Pain and Diet
Pain and Diet
There are many topics on which we can advise chronic pain patients (CPP). We can teach them proper body mechanics, how to focus their minds away from pain, and, when necessary, what medications are most likely to provide them relief.
However, there is one question about which we are unable to provide very much information: is there any special diet that might reduce chronic pain?
Over the years I have asked a number of nutritionists and dieticians if they were aware of any specific recommendations for CPP and none could provide any. The continuing paucity of information on the subject is reflected by the fact that a recent review on the subject in a leading pain journal is only 3 pages long.1
Unless a patient has a vitamin deficiency such as thiamine deficiency that might be associated with a painful disorder; suffers from a disease such as diabetes that requires dietary restrictions; or is taking a medication the metabolism of which may be affected by certain foods (eg, grapefruit juice interferes with the metabolism of methadone thereby increasing the potency of the dose), we really have had no specific advice to offer CPP.
In general, we have advised CPP to follow the same healthy diet that we would recommend to anyone: maximize the amount of fruits, vegetables, and whole grain foods; minimize the amount of beef, dairy products, sugar, and salt; and use alcohol and caffeine in moderation.
Based on my experience, a more specific approach to diet is rarely discussed with CPP. No doubt it should be. Many of these patients report diminished appetite due to their pain but often gain weight, both because of inactivity and because they frequently spend much of their time at home with easy access to food. Some may snack on healthy vegetables or nuts but many eat high calorie snack foods of limited nutritional value. I do try to highlight this to CPP, especially those with low back or lower extremity pain where weight gain may markedly exacerbate the pain and may also interfere with their active participation in physical therapy.

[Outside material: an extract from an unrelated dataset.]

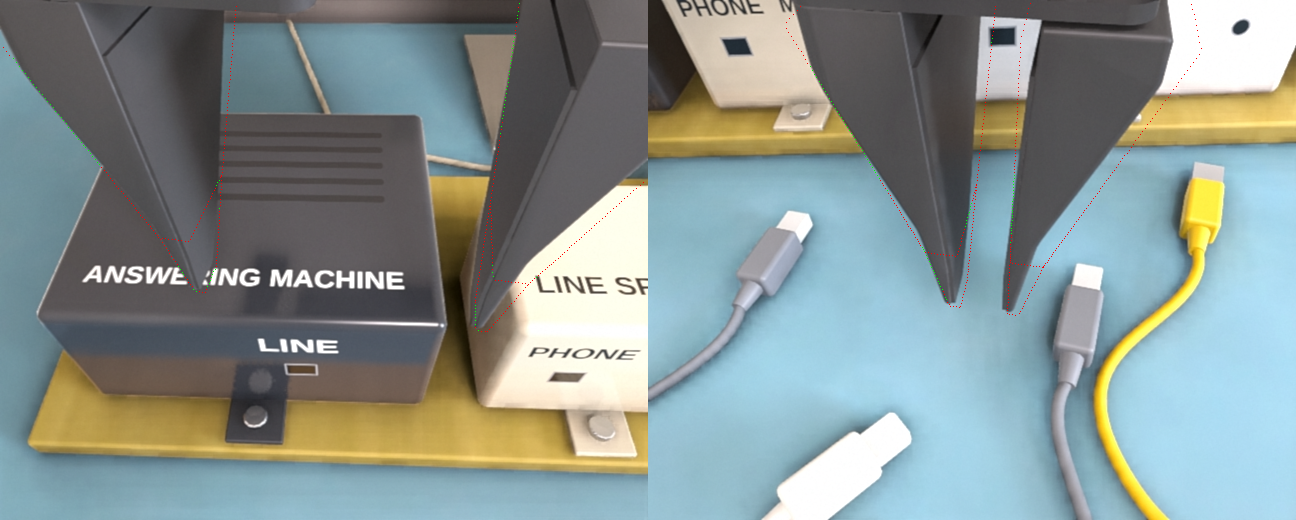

The recently published review describes 3 possible theories on relationships between food and pain that may help us provide dietary guidance to CPP. First, however, it is important to note 2 major factors that limit how clinically applicable these theories may be. There are only a scant number of studies to support any of the theories and most have used animal subjects. Also, 2 of the theories primarily focus on preventing inflammation which is not always a factor in the etiology of chronic pain.
The first theory involves the ratio between omega-6 and omega-3 polyunsaturated fatty acids (PUFAs) in the diet. The typical American diet tends to be weighted toward higher intake of omega-6 which is in many vegetable oils and in meat from animals primarily raised on corn-based feed. The standard diet is less likely to contain omega-3–containing foods, especially fish. Several studies have indicated that intake of a higher ratio of omega-6:omega-3 PUFAs may predispose to inflammatory disorders, including osteoarthritis.
The second theory centers on the higher intake of polyamines (PA), which are found in high amounts in a variety of foods, including squid, oysters, garlic, broccoli, green peas, almonds, peanuts, oranges, and bananas. A number of these foods are known to have health benefits while, ironically, a number of low PA-containing foods, such as bacon, white bread, butter, cream, and sugar, are generally discouraged in a healthy diet.2 There are also many healthy foods, however, that are low in PA, including apples, yogurt, tomatoes, and salmon.
The theory posits that PA may be involved in the activation of N-methyl-D-aspartate (NMDA) receptors which appear to play a role in the development of pain. Thus, a diet low in PA might theoretically provide the analgesic benefits of an NMDA receptor antagonist such as ketamine—and without the side effects.
Finally, there is some literature to suggest that the intake of certain flavonoid-containing foods, such as soy, green tea, citrus fruits, and dark chocolate, may provide analgesia via the anti-inflammatory and anti-oxidant effects attributed to these foods.
Although none of these theories is anywhere close to being proved, they do tend to support our overall general recommendations for a healthy diet. What is most important in treating CPP, however, is that health care providers do not overlook diet and do emphasize that eating right may have an impact not only on overall health but also on pain.
1. Bell RF, Borzan J, Kalso E, et al. Food, pain, and drugs: does it matter what pain patients eat? Pain. 2012;153:1993-1996.
2. Cipolla BG, Havouis R, Moulinoux JP. Polyamine reduced diet (PRD) nutrition therapy in hormone refractory prostate cancer patients. Biomed Pharmacother. 2010;64:363-368.